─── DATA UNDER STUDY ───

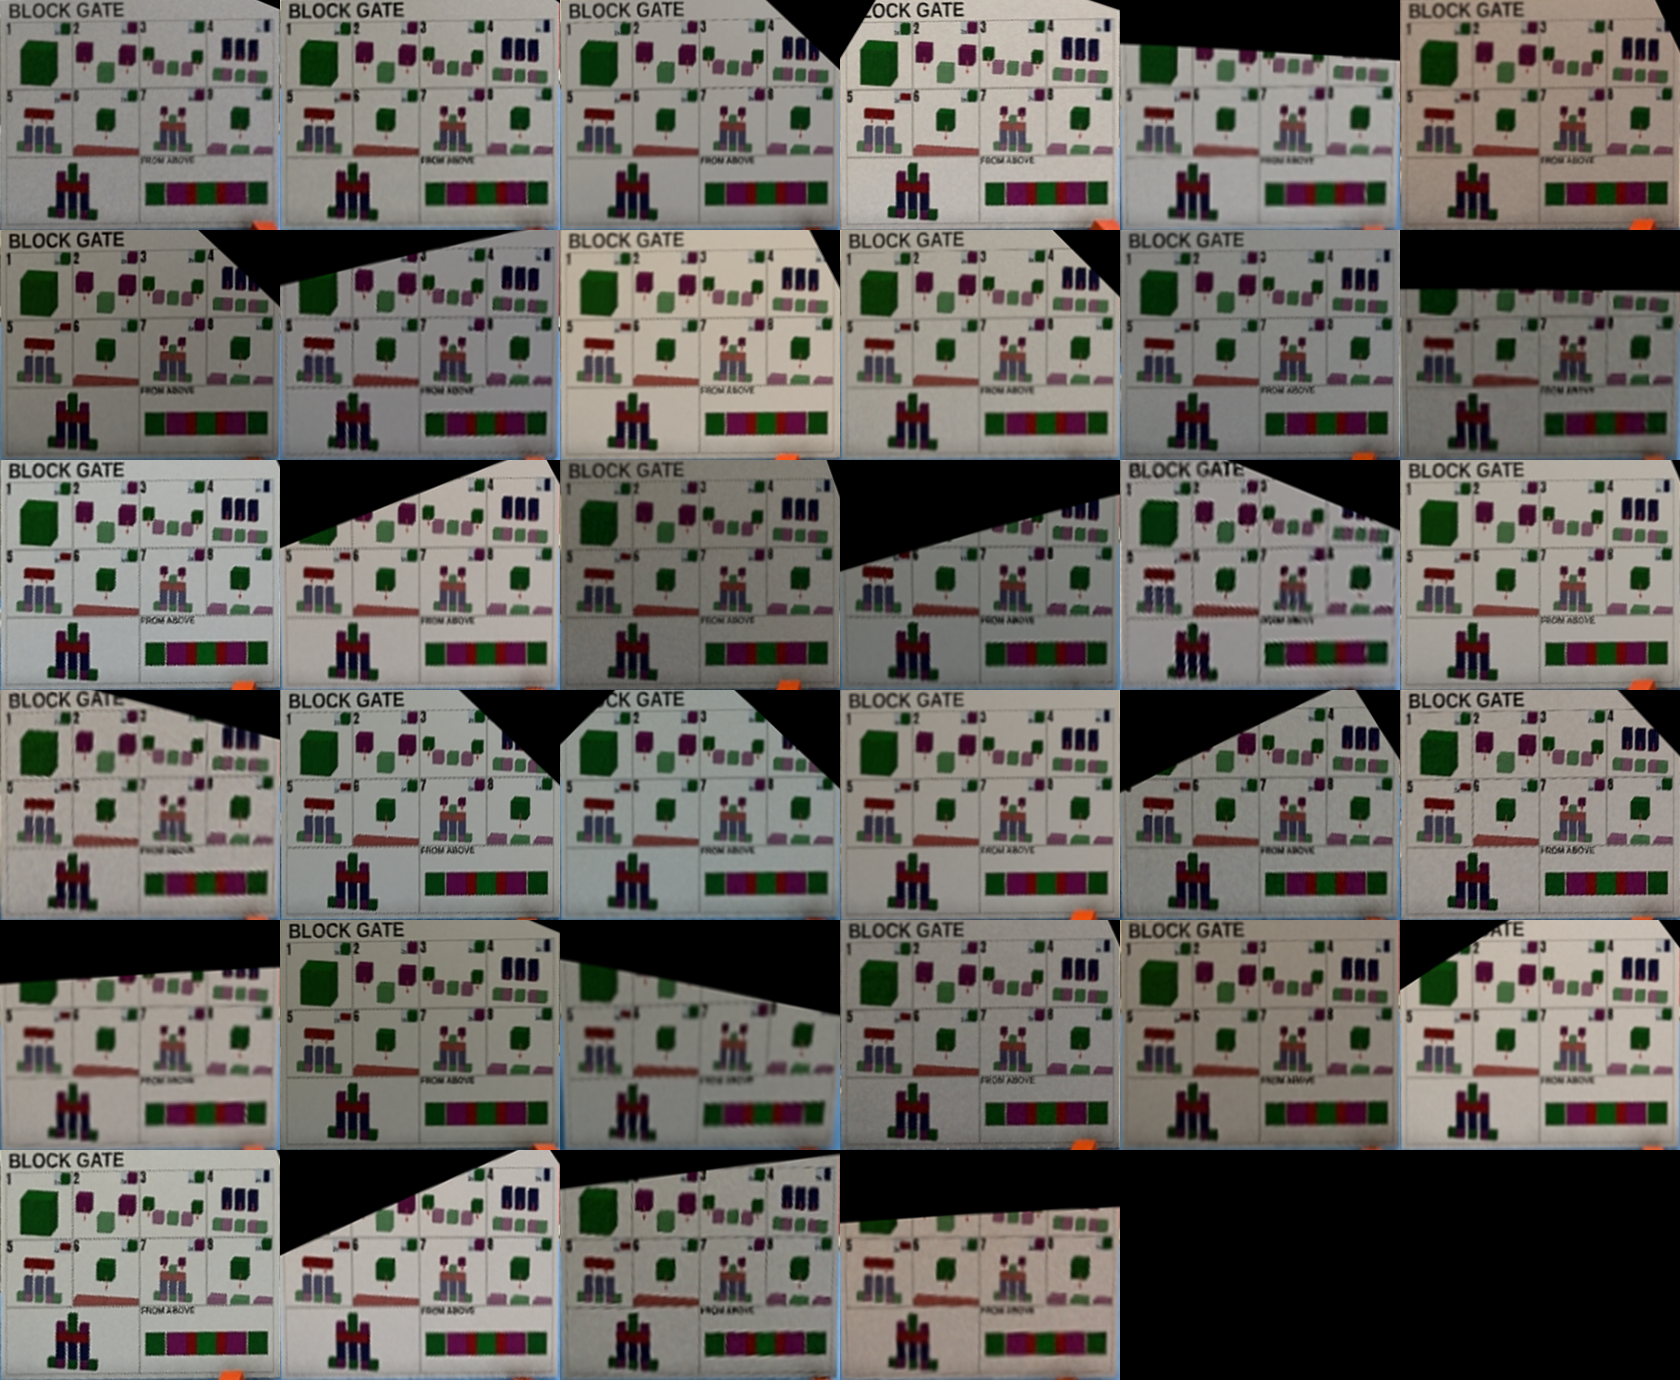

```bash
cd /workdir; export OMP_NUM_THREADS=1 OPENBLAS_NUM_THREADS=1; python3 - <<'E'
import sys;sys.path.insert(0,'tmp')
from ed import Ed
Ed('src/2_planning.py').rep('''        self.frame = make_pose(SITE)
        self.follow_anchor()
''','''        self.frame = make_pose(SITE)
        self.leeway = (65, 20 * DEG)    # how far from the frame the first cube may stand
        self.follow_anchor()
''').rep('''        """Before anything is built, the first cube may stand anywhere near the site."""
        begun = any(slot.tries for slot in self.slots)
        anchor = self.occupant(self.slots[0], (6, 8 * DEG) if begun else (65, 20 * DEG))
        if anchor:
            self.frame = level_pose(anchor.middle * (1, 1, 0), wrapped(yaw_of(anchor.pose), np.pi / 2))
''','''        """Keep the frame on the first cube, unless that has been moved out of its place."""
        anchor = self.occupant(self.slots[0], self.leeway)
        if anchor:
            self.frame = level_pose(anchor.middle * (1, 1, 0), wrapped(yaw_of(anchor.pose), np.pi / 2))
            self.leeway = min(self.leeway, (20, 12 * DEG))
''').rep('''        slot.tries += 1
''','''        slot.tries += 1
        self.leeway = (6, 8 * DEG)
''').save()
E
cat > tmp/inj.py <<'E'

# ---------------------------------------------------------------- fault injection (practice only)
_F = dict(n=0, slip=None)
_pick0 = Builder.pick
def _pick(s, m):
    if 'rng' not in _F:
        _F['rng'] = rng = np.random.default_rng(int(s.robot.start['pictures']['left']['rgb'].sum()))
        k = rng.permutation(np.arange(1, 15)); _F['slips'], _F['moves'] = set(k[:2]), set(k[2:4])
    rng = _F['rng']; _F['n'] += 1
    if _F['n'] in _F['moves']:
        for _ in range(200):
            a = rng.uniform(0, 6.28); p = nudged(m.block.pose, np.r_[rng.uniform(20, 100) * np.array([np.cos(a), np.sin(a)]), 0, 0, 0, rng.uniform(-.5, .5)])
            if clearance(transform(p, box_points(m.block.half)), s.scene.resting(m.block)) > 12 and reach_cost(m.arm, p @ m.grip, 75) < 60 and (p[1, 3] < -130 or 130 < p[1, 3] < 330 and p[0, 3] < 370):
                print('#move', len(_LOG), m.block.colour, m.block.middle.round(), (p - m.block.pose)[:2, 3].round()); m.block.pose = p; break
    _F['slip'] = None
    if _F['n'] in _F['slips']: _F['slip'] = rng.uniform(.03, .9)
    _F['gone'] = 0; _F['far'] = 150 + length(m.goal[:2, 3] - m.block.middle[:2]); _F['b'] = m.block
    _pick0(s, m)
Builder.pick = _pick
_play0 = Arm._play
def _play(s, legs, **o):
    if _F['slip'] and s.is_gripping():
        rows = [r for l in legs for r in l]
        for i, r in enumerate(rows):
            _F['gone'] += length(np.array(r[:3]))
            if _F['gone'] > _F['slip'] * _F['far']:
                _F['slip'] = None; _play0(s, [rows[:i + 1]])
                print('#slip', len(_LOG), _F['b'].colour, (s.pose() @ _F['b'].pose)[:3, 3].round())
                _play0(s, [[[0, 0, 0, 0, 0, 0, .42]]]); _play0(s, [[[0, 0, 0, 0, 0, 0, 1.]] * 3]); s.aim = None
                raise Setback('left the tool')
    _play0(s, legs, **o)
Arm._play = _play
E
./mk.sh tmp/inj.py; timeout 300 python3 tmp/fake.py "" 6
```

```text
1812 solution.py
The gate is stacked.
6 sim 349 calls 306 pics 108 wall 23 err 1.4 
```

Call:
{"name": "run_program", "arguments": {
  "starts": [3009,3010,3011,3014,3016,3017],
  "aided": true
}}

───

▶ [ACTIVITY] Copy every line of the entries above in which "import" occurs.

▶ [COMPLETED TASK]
import sys;sys.path.insert(0,'tmp')
from ed import Ed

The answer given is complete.